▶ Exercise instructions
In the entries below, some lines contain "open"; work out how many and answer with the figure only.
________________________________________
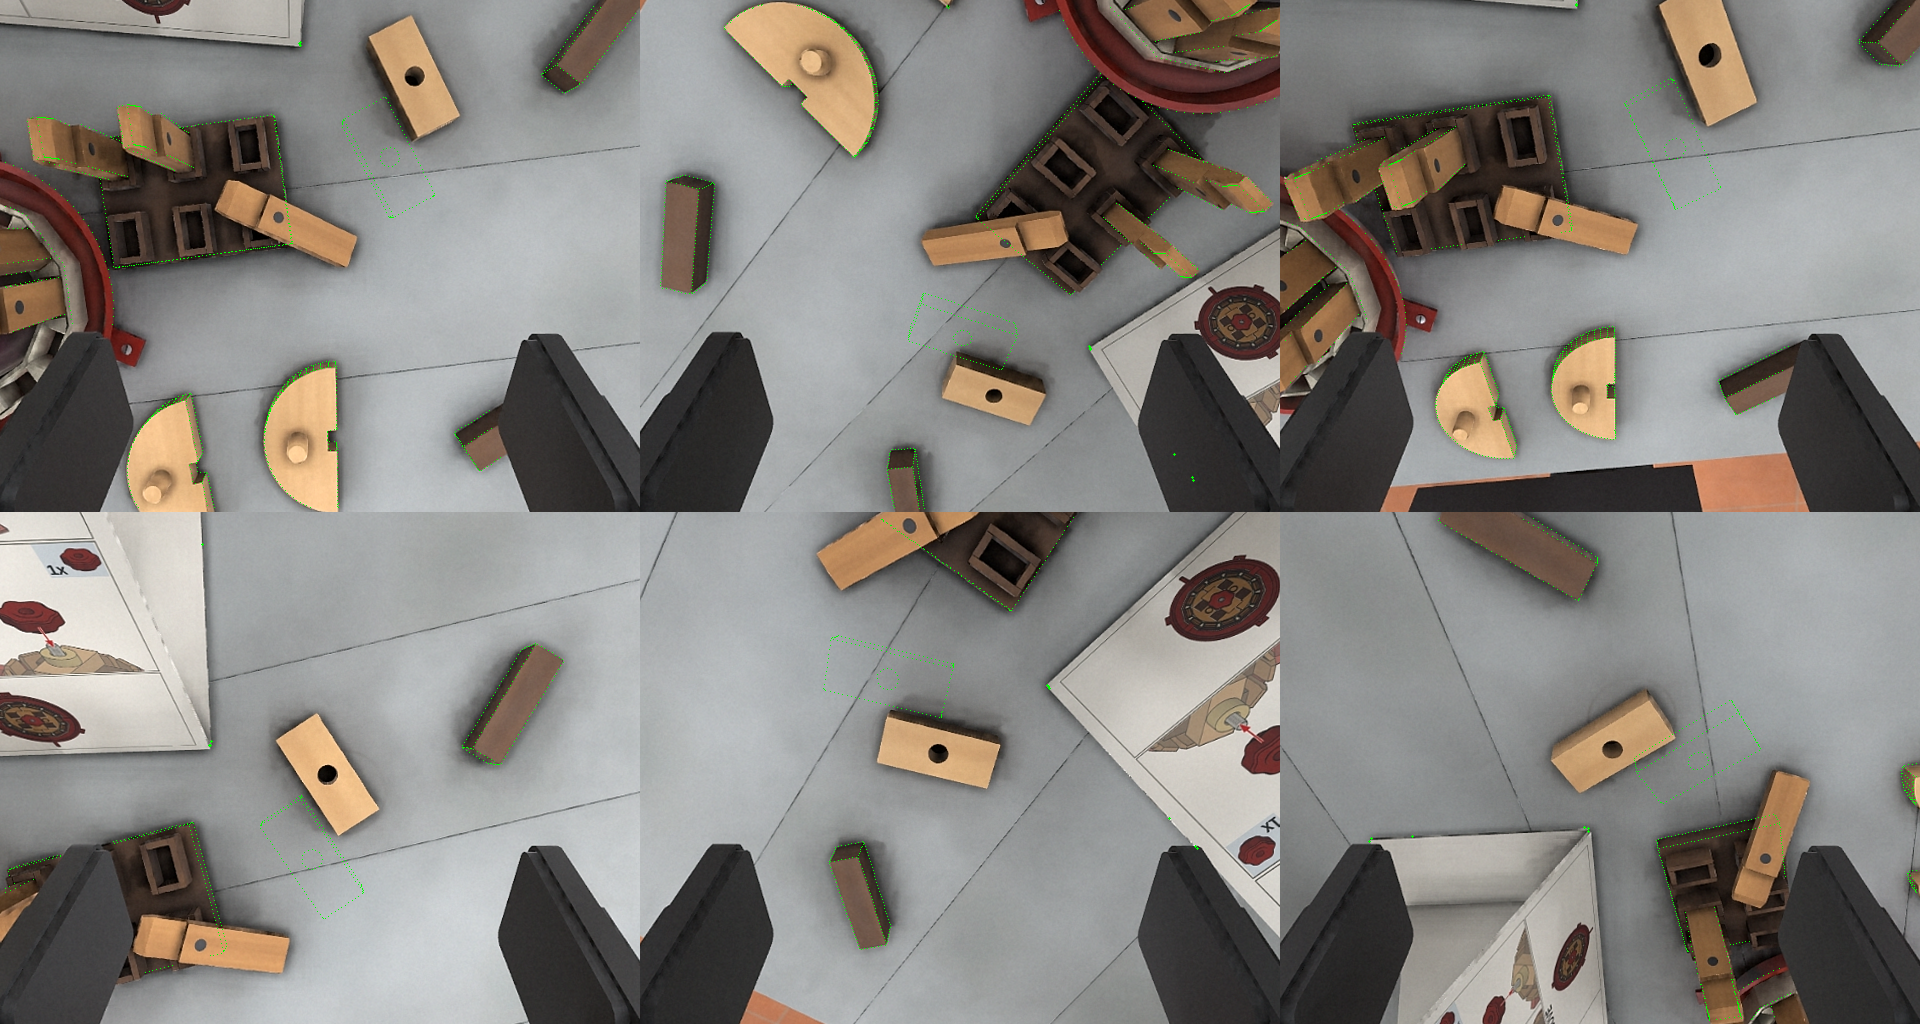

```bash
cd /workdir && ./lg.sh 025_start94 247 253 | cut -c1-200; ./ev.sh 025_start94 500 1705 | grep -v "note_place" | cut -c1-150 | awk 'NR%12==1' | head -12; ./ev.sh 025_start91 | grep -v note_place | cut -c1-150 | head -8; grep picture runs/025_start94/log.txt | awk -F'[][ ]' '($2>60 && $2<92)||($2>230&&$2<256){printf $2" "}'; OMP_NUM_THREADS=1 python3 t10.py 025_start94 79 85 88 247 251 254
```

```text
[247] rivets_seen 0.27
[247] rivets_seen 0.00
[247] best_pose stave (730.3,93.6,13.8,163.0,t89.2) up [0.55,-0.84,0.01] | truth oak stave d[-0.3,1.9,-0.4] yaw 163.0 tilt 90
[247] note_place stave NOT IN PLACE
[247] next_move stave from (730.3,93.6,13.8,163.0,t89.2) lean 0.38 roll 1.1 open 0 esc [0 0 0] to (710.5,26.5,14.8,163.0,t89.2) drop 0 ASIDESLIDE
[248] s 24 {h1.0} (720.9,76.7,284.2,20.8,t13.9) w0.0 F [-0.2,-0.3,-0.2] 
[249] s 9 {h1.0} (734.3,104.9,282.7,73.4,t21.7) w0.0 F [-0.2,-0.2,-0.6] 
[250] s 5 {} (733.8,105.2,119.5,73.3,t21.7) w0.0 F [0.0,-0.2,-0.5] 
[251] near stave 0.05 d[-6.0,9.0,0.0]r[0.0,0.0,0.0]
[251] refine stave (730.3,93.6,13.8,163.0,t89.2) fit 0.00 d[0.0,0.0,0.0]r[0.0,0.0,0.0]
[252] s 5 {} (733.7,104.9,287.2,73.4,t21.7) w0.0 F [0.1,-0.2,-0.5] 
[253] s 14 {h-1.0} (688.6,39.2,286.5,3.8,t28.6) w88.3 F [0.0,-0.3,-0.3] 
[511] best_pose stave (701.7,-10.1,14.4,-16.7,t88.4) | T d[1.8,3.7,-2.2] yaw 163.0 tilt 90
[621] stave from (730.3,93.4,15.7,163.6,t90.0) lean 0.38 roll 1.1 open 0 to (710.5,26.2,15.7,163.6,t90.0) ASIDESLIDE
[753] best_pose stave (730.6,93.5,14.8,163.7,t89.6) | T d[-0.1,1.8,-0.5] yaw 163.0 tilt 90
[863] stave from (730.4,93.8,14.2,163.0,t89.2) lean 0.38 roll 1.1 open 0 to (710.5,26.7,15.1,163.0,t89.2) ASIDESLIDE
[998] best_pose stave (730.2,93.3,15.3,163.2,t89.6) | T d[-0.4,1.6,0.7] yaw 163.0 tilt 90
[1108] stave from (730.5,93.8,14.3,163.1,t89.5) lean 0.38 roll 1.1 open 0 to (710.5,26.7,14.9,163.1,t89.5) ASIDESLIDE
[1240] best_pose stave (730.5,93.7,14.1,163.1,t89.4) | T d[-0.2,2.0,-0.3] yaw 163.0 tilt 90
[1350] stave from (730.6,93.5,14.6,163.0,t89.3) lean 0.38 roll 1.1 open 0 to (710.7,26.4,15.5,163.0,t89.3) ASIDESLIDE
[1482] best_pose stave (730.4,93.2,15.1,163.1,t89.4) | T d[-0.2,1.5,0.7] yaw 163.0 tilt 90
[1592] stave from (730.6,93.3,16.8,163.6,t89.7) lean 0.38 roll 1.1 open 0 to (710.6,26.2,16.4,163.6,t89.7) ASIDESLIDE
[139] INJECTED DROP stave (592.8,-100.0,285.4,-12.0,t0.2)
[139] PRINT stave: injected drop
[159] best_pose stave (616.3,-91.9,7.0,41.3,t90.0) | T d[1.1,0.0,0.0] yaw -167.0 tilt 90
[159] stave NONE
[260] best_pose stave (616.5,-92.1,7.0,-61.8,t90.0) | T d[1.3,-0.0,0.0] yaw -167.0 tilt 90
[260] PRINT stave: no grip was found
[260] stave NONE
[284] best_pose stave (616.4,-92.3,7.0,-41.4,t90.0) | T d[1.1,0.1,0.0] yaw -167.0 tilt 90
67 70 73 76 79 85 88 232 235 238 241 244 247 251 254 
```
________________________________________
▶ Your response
6